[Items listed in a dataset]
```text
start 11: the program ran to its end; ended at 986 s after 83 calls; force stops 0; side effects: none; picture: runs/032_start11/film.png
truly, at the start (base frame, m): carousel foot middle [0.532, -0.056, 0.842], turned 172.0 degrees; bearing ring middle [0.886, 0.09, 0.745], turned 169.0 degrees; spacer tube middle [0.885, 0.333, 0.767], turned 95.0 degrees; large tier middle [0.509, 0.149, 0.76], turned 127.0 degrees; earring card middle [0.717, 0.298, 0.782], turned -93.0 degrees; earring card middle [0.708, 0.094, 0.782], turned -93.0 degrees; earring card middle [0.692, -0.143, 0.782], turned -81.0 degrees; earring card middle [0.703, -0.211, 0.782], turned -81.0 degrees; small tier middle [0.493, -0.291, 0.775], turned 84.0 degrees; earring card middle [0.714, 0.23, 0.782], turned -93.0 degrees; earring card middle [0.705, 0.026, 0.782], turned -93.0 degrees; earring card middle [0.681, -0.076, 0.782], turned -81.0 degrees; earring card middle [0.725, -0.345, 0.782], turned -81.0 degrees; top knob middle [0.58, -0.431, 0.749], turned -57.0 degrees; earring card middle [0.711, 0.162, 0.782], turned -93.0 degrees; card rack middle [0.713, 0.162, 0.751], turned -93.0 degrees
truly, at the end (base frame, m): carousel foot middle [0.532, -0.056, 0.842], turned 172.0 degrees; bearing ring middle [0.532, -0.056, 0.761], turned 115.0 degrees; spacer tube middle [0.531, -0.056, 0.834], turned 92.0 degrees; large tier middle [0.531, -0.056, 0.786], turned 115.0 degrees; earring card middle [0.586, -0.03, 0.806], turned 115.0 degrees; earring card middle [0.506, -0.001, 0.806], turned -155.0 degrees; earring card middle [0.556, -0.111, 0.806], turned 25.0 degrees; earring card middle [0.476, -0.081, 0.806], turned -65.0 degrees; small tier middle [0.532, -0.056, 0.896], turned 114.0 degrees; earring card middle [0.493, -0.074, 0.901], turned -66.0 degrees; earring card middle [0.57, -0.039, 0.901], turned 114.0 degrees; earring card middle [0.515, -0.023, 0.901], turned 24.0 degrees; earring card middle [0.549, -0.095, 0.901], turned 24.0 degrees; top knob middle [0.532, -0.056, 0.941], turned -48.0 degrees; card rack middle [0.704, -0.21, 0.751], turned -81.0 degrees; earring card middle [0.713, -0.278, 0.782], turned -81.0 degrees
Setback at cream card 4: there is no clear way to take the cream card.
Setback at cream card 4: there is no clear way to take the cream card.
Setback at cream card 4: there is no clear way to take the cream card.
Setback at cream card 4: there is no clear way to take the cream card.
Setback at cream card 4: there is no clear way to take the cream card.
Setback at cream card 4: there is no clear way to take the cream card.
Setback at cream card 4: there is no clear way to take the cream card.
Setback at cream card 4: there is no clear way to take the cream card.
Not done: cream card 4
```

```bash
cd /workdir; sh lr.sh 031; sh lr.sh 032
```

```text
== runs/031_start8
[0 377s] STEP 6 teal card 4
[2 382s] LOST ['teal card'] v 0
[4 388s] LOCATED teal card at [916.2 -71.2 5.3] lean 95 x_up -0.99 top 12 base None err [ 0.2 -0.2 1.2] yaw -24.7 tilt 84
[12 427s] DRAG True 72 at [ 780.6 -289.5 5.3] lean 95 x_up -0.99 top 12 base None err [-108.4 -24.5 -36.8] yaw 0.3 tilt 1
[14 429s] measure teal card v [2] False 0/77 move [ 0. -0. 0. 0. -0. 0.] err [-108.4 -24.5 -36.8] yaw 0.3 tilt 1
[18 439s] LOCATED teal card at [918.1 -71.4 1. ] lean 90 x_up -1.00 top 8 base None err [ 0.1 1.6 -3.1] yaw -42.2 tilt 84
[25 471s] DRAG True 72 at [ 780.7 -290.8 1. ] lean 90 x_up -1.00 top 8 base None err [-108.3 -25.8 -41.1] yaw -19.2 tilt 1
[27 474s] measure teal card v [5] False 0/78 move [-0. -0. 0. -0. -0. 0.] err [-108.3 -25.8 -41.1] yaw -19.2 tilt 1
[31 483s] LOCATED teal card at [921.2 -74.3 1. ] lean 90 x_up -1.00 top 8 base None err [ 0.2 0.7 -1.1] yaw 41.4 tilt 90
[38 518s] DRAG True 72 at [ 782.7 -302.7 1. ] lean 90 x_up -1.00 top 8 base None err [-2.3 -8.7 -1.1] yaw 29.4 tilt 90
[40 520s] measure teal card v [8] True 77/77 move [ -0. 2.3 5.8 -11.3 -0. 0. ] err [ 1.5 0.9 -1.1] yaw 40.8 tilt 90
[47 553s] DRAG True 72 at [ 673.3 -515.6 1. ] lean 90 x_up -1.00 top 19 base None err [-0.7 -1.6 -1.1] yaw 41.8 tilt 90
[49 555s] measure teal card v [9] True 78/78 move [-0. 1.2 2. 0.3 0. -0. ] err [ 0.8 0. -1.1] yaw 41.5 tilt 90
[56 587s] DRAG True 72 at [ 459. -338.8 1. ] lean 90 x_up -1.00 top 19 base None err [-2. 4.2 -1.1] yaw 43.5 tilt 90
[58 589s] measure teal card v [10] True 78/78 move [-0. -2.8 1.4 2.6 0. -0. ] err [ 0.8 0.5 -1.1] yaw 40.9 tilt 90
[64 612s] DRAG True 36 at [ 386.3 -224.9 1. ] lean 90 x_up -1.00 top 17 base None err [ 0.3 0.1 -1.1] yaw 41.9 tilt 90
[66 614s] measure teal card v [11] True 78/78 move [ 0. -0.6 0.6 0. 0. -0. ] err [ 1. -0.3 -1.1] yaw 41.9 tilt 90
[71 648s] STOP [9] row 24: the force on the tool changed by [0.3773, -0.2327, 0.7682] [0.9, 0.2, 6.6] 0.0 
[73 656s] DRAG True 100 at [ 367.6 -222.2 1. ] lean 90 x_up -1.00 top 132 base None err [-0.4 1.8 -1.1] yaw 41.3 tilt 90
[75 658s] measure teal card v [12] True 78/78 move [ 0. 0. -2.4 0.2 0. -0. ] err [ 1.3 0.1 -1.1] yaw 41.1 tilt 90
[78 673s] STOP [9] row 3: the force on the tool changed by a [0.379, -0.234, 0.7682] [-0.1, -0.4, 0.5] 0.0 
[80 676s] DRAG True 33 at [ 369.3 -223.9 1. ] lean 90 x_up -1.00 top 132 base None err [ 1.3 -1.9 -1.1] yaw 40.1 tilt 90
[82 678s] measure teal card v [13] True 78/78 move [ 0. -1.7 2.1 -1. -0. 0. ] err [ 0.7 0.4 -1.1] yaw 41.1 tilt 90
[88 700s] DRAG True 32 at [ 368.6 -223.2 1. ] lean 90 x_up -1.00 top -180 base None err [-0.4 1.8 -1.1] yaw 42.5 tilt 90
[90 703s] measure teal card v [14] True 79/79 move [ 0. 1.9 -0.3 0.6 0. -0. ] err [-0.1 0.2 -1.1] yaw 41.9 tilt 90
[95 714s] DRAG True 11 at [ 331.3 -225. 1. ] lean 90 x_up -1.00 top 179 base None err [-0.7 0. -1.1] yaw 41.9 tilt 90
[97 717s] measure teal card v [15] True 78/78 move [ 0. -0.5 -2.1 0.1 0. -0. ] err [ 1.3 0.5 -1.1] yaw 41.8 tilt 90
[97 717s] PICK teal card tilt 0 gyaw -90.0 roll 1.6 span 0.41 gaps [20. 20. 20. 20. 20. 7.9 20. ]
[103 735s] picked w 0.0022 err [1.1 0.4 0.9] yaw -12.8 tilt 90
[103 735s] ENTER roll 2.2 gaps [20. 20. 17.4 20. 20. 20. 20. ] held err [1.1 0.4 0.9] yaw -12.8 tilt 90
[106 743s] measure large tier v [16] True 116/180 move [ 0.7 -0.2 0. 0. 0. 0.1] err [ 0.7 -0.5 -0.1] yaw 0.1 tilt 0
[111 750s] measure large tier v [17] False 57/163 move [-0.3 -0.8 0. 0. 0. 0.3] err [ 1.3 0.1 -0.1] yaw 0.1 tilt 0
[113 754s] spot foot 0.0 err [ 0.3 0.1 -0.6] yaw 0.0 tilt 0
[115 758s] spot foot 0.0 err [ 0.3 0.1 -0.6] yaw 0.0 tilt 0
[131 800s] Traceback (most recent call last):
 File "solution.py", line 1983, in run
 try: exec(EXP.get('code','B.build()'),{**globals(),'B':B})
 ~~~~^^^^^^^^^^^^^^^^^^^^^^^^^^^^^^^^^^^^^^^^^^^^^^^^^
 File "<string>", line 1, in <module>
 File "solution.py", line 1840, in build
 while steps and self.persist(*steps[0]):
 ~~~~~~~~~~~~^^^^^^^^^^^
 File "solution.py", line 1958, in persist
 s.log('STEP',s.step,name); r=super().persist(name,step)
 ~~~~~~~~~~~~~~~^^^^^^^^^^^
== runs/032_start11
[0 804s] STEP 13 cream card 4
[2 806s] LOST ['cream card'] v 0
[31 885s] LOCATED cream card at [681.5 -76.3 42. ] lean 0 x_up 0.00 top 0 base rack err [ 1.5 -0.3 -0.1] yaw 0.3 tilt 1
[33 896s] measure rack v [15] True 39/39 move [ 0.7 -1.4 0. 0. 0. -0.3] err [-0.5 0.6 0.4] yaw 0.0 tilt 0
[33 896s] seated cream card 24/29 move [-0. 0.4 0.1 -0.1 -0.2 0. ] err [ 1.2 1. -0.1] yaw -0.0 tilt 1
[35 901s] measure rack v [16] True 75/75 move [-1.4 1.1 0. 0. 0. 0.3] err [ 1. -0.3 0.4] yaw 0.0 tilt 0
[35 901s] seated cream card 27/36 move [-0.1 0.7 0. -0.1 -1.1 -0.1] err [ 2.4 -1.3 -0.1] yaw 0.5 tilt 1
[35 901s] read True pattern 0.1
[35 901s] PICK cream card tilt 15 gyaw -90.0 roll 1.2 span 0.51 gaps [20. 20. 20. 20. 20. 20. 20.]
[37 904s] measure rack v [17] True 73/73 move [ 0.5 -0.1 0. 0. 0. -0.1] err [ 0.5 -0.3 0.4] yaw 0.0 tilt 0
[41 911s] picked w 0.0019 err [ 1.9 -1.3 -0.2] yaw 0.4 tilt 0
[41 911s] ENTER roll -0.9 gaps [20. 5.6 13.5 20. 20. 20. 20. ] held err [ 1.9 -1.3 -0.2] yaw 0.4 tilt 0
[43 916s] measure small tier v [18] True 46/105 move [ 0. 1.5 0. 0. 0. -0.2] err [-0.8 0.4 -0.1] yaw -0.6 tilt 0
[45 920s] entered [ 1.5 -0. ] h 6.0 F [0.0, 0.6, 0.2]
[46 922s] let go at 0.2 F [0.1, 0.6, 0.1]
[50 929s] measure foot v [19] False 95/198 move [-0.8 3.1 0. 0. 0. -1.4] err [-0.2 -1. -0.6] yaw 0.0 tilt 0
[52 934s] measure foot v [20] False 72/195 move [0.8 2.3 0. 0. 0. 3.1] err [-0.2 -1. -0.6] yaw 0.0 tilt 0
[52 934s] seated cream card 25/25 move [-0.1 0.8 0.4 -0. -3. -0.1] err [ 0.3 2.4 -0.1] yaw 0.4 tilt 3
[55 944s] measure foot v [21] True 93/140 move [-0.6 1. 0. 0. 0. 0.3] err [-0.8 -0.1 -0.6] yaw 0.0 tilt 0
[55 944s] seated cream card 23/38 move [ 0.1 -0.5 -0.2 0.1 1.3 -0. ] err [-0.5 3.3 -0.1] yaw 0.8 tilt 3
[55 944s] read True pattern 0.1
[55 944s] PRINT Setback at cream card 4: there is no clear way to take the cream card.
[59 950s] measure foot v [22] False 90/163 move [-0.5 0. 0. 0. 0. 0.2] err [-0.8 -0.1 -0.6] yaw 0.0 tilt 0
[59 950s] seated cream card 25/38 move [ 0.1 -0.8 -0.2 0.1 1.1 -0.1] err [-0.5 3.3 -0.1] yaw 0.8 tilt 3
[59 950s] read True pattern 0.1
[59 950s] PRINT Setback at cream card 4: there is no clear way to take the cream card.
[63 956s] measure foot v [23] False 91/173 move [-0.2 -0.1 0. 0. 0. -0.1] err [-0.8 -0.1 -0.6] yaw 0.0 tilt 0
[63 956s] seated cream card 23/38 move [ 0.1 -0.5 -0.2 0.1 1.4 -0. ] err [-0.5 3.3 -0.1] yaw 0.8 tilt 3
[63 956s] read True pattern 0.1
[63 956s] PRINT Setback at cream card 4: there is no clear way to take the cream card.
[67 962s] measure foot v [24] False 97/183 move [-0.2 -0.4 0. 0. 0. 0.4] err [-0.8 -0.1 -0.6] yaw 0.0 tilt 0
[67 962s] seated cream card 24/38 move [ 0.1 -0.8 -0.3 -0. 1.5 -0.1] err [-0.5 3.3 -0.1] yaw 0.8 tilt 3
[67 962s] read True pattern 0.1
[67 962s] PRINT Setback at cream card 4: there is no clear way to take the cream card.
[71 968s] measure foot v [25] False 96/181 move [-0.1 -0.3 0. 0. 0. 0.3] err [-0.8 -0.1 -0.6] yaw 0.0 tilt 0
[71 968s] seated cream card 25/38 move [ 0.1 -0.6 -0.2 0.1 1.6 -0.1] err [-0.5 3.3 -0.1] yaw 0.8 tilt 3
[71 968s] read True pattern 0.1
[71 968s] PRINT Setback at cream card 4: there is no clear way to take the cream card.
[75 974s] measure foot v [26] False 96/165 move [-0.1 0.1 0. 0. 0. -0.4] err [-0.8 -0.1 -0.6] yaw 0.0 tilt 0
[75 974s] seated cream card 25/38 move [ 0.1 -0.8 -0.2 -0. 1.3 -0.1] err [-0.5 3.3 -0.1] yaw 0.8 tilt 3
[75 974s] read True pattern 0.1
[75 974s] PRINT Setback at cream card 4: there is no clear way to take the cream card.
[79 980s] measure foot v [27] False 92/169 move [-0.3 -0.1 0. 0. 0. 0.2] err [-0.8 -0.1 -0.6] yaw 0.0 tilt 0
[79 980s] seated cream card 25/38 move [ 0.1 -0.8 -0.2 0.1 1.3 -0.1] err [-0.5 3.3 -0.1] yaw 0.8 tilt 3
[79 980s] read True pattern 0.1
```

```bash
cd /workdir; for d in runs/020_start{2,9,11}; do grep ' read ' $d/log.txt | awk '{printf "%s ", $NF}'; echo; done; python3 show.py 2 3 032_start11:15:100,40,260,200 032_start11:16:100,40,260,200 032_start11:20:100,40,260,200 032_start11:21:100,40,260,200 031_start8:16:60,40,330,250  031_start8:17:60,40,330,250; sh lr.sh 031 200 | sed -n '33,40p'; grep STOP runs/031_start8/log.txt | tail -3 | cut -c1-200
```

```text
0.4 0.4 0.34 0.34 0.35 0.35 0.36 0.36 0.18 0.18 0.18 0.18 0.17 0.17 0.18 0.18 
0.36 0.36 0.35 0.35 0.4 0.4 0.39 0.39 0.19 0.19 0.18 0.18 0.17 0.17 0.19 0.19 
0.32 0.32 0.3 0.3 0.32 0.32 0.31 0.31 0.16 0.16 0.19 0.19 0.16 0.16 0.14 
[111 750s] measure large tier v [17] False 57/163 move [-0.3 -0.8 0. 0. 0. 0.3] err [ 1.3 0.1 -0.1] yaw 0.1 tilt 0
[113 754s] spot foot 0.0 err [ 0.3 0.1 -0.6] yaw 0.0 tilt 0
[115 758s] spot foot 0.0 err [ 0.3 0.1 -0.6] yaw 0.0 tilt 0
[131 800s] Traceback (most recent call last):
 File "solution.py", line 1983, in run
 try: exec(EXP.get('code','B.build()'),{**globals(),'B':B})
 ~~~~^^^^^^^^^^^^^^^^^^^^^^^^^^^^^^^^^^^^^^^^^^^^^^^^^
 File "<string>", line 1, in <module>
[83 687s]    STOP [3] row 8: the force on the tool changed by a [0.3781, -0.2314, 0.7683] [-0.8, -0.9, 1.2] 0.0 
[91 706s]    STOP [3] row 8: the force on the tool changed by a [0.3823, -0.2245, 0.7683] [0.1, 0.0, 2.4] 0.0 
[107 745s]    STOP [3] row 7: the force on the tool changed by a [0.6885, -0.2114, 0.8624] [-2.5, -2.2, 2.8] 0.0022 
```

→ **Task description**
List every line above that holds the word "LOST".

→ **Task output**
[2 382s] LOST ['teal card'] v 0
[2 806s] LOST ['cream card'] v 0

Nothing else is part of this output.